The Liberty’s replacement — the 2014 Jeep Cherokee — will not be widely available until the third quarter, Chrysler officials said last week.
Ford said sales of small cars — Fiesta, Focus and C-Max — rose 39 percent to 35,851, while deliveries of the redesigned Escape crossover increased 1 percent to a monthly record of 28,694. Lincoln volume slipped 1 percent.
U.S. light-vehicle sales had been projected to end up at 1.38 million units for the month, a 7 percent increase, based on a survey of 10 analysts by Bloomberg.
Dealers and analysts say June sales started off strong because of extended Memorial Day holiday deals and then slowed briefly before regaining momentum on early July 4 holiday incentives.
GM, Ford, and the Hyundia-Kia Group raised incentives in June compared with a year ago by 8 percent to 18 percent, TrueCar Inc. estimated today.
A surge in Elantra sales and higher demand for the redesigned Santa Fe crossover helped volume rise 2 percent to 65,007 units last month at Hyundai, despite ongoing shortages of many models.
Hyundai said fleet deliveries represented 19 percent of its June volume.
At Mazda, June sales rose 13 percent on strong demand for the redesigned Mazda6 mid-sized sedan.
Not all brands are benefiting from the steady rise in U.S. sales. Volkswagen Group’s VW unit saw U.S. sales slide for a third consecutive month in June. The brand’s volume is off 1 percent for the year.
Large pickups and compact utility vehicles propelled the market in June with sales in both segments climbing 21 percent or more. Demand for compact cars was also healthy last month with segment sales rising 15 percent.
GM, Ford and Chrysler-the primary beneficiaries of the rebound in large pickup sales-have each gained U.S. market share through June.
Toyota Motor, Honda Motor, Hyundai-Kia and VW Group have each lost ground this year in the U.S. market.
Stable gasoline prices, a rebound in construction activity, higher stock prices and the steadily improving U.S. economy are motivating new-car shoppers.
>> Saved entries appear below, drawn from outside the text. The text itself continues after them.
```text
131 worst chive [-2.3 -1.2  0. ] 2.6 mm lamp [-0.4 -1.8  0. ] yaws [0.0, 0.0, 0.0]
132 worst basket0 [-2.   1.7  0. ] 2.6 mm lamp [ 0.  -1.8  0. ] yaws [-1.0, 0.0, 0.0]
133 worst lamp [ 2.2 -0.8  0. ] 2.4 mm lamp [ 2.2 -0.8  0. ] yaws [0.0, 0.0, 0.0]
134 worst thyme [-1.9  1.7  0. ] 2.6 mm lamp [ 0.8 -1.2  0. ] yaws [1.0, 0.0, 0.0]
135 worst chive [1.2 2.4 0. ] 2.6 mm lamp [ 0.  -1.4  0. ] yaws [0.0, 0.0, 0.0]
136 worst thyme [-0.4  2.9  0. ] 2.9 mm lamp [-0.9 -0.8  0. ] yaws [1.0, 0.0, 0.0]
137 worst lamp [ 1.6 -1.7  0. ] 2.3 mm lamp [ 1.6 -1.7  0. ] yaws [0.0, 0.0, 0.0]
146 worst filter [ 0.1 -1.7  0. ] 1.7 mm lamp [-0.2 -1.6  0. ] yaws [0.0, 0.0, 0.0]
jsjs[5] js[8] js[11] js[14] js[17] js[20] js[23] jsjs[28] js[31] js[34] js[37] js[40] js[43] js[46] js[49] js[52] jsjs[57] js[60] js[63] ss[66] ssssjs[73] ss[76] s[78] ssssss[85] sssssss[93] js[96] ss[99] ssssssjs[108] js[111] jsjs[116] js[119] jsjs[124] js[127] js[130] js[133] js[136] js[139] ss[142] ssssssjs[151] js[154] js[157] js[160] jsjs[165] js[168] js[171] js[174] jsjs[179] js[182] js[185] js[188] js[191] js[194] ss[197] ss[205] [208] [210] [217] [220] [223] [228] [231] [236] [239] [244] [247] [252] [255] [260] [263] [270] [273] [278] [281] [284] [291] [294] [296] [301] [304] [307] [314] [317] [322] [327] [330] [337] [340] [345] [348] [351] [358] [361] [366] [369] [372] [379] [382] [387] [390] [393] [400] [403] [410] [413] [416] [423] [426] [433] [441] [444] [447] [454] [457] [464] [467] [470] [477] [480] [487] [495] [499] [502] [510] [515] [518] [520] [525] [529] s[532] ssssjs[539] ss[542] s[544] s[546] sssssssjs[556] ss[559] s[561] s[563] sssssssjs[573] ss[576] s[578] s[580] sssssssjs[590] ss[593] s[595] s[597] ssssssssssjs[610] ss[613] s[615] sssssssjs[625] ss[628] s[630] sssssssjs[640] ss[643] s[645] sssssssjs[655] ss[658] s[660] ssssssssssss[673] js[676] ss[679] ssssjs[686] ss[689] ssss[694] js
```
New or redesigned models such as the redesigned Ram pickup, Cadillac ATS, Mazda CX-5, BMW X1, Acura RDX, and Ford Escape and Toyota RAV4 crossovers, are drawing shoppers.
Sales of the redesigned Honda Accord topped 30,000 units for the fourth consecutive month and helped the Honda brand to a 13 percent increase in June. With Acura volume off 10 percent, Honda Motor Co.’s overall sales rose 10 percent in June to 136,915 units.
The surge in pickup sales and new car and crossover models that are highly contented drove the average transaction price across the industry in June to $31,125, up $617 over June 2012 and an increase of $147 over May, TrueCar said.